Repurposing Old Drugs with New Digital Tools: A Cheaper, Faster Way to Find Treatments
In a recent review from Xidian University in China, researchers have shown how computer-based methods can help find new uses for existing medicines, offering hope for faster and cheaper treatments. The study highlights a clear health policy challenge: making safe, effective therapies available quickly without the huge cost and delay of traditional drug development.
“These advanced tools allow us to see drug–disease relationships that were previously hidden in plain sight,” Prof. Liang Yu, the lead author, explains
Developing a new medicine from scratch typically takes 13 to 15 years and can cost around $2–3 billion, with about a 90% failure rate in clinical trials. According to data from the Tufts Center for the Study of Drug Development (2016), this high cost and slow pace leave many diseases without effective treatments, especially rare or neglected conditions.
By contrast, drug repurposing uses medicines already approved for one illness to treat another. Because these drugs have known safety records, clinical trials can be shorter, cheaper, and less risky. A 2021 Nature Reviews Drug Discovery paper notes that repurposed drugs can often reach approval in 3–6 years instead of 15.
The Xidian University review focuses on “in silico” (computer-based) tools. These include: neural networks, where artificial intelligence systems that learn patterns from data to predict new drug–disease matches. In the Xidian benchmark study covering 663 drugs and 409 diseases, neural networks were the most accurate.

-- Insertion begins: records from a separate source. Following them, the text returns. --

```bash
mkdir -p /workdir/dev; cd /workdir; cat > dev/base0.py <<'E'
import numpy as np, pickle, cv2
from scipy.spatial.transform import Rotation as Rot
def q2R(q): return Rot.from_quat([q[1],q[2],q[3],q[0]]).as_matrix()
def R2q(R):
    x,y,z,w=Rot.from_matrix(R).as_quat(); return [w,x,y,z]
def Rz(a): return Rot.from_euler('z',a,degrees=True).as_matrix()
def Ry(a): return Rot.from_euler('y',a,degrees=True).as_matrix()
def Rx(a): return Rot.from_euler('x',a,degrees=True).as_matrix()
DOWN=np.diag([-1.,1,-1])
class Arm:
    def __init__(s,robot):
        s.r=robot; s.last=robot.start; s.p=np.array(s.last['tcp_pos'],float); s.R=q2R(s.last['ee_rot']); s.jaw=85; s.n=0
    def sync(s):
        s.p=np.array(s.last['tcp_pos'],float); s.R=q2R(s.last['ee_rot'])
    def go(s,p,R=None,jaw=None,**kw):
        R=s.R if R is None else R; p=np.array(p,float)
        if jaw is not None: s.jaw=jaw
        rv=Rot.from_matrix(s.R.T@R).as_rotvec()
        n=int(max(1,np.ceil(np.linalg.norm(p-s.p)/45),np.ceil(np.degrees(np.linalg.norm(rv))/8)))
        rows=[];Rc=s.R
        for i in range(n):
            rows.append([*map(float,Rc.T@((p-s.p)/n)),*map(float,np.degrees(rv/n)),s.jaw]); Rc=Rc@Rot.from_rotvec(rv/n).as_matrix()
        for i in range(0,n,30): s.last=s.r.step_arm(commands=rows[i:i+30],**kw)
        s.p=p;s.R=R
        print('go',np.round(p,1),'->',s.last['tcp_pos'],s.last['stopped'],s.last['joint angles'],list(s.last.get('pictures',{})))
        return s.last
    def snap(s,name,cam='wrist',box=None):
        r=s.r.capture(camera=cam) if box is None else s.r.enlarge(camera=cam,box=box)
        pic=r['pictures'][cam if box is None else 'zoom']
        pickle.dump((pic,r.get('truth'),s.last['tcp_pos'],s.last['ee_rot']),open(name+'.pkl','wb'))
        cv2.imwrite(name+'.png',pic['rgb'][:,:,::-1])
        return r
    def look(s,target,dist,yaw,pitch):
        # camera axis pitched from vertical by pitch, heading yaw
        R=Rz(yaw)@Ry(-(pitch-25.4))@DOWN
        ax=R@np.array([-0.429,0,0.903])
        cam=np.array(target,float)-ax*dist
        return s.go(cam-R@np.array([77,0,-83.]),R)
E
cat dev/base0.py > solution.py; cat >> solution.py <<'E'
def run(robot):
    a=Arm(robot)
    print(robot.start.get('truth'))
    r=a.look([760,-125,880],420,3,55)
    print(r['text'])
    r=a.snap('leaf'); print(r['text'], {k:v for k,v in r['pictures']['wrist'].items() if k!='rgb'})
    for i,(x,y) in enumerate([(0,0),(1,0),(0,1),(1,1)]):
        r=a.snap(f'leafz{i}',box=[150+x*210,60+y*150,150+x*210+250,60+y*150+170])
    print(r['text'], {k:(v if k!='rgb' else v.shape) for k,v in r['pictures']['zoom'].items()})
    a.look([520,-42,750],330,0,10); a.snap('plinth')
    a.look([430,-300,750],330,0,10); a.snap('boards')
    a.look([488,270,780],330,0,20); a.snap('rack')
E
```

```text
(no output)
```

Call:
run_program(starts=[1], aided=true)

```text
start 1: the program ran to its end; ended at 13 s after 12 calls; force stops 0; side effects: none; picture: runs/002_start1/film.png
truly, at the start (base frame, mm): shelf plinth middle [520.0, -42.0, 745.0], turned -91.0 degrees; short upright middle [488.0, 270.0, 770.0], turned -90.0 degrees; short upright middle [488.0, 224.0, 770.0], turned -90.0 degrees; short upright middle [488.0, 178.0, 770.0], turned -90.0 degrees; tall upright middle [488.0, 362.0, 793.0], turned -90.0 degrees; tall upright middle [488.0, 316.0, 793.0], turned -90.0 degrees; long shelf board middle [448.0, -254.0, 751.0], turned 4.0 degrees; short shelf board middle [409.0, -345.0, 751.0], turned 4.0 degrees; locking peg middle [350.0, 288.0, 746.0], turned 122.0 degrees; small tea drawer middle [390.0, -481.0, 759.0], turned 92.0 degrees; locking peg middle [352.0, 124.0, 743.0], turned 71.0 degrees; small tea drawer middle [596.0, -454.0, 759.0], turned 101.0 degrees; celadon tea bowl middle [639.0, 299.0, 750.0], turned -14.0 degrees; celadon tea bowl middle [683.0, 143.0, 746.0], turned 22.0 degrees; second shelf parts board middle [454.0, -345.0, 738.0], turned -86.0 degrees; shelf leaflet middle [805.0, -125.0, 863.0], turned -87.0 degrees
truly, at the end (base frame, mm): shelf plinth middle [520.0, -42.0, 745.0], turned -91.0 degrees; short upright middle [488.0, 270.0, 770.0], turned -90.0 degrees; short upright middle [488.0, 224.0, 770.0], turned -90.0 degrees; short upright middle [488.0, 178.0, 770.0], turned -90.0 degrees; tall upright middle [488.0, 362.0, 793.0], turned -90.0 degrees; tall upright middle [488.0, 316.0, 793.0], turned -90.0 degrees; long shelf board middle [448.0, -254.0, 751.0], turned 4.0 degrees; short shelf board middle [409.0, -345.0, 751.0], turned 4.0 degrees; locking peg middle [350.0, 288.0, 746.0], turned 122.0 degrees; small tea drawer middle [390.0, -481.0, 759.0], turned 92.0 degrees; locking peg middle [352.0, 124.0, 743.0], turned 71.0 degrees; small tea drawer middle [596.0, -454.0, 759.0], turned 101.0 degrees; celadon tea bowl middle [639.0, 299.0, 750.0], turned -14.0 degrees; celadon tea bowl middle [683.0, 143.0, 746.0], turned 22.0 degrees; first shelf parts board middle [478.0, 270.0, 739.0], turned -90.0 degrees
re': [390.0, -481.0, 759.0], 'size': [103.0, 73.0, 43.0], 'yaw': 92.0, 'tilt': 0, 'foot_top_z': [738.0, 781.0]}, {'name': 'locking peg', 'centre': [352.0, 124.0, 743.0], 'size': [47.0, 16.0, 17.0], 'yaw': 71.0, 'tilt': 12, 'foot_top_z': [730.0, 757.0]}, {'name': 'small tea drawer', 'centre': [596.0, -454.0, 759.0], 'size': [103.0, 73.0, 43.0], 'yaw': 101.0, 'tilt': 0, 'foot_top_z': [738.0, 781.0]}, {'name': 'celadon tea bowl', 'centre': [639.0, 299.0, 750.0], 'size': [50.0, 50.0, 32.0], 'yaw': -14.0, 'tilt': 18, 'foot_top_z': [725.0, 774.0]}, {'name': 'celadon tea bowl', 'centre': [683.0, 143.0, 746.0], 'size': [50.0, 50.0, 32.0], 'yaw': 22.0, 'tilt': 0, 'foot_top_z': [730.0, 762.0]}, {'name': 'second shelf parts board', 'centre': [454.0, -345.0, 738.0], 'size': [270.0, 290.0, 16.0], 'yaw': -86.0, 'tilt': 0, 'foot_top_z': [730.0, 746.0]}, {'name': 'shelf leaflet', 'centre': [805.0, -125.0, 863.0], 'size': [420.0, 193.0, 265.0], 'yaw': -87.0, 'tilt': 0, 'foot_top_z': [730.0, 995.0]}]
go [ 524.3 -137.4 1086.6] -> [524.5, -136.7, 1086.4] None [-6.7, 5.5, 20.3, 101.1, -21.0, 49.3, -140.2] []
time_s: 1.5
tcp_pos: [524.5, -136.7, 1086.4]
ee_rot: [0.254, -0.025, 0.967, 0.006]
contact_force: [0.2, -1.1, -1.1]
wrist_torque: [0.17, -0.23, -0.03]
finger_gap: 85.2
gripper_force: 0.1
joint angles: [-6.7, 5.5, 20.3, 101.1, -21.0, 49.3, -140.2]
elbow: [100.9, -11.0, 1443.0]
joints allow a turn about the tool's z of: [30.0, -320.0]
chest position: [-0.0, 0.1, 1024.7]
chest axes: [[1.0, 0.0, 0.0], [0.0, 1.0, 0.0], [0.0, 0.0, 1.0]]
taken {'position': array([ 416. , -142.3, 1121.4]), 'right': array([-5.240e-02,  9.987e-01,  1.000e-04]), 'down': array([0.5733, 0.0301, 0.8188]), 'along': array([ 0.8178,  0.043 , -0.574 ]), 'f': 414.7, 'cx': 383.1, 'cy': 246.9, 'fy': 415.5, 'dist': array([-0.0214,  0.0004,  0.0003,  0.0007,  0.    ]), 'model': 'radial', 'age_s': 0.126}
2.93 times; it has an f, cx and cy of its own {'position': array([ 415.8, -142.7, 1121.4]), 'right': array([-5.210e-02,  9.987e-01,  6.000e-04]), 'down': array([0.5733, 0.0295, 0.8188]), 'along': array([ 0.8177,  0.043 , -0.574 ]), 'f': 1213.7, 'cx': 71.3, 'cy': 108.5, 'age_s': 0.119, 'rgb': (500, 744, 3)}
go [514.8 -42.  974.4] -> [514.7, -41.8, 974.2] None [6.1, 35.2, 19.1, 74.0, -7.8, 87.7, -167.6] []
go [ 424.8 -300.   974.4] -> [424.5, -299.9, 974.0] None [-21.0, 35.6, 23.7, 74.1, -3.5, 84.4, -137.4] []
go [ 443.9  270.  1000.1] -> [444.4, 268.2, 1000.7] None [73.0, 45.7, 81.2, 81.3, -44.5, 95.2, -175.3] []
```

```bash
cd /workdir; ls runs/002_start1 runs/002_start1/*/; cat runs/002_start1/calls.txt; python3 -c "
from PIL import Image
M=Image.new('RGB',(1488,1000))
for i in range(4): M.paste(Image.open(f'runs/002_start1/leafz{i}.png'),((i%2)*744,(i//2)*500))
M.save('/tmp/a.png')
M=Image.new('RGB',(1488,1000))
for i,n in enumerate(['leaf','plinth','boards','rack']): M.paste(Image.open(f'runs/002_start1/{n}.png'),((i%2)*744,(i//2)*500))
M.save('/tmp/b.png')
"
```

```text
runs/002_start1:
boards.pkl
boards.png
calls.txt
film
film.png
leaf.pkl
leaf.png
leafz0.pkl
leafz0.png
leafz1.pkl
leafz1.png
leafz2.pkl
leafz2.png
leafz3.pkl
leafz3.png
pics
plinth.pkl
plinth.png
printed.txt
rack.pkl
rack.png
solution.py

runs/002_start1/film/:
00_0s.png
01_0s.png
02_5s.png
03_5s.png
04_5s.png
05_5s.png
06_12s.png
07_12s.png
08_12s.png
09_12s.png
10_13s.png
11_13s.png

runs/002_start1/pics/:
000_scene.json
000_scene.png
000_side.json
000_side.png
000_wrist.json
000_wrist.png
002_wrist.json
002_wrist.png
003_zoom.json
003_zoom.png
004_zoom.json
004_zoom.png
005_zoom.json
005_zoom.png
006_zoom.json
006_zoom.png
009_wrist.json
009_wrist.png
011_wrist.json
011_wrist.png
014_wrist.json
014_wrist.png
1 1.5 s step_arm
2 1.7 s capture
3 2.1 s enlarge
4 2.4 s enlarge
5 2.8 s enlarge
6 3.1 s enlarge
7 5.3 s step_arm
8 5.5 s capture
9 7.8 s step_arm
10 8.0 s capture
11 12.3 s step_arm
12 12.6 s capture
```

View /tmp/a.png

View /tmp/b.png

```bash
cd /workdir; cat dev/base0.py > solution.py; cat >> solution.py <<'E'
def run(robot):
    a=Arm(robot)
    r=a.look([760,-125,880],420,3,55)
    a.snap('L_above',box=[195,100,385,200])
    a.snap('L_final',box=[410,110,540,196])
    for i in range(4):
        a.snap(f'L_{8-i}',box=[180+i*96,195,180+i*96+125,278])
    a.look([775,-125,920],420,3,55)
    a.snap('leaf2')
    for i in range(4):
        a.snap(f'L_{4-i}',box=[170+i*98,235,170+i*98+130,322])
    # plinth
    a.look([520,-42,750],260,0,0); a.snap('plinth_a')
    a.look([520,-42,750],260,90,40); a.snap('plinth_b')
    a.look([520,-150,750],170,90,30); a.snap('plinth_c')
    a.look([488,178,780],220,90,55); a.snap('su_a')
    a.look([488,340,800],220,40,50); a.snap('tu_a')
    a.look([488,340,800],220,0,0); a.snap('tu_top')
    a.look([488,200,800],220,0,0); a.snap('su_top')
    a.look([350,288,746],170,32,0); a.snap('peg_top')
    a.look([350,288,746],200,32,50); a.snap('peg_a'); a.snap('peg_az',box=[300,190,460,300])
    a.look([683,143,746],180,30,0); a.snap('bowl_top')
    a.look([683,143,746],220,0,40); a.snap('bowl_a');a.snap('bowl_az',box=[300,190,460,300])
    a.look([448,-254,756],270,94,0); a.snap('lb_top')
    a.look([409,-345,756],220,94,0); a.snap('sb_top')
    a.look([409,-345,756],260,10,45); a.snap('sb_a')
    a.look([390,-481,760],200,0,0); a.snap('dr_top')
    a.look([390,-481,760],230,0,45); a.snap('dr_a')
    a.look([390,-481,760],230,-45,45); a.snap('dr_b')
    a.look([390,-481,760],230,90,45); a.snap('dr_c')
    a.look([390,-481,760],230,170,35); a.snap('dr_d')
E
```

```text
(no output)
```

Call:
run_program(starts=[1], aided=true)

Moreover, matrix-based methods provide faster models that use mathematical structures to find relationships. Slightly less accurate but very efficient added with recommendation algorithms, or systems similar to those used in online shopping, matching drugs and diseases by their similarities and text mining, whereor tools that scan large numbers of scientific papers to extract hidden connections.
These techniques work best when they use high-quality, structured data. For this, the researchers built a comprehensive database from trusted sources like DrugBank, OMIM (Online Mendelian Inheritance in Man), and PubChem. They even added carefully designed “negative samples” to avoid false results—a key concern in artificial intelligence research.
Prof. Yu emphasizes: “By mapping strengths and limitations across diverse computational frameworks, we’re laying out a clear roadmap for how digital repurposing can improve medicine.”
Experts say these methods could help health systems respond faster to new diseases, as seen during COVID-19, when repurposing efforts rapidly tested existing antivirals. The World Health Organization’s COVID-19 Solidarity Trial used similar ideas, showing that global cooperation and data-sharing can accelerate progress.
For policymakers, the takeaway is clear: supporting data sharing, building better databases, and funding collaborative research can cut costs and speed up treatment availability. While these methods aren’t a silver bullet, they could reduce health inequalities by making effective therapies accessible to more people worldwide.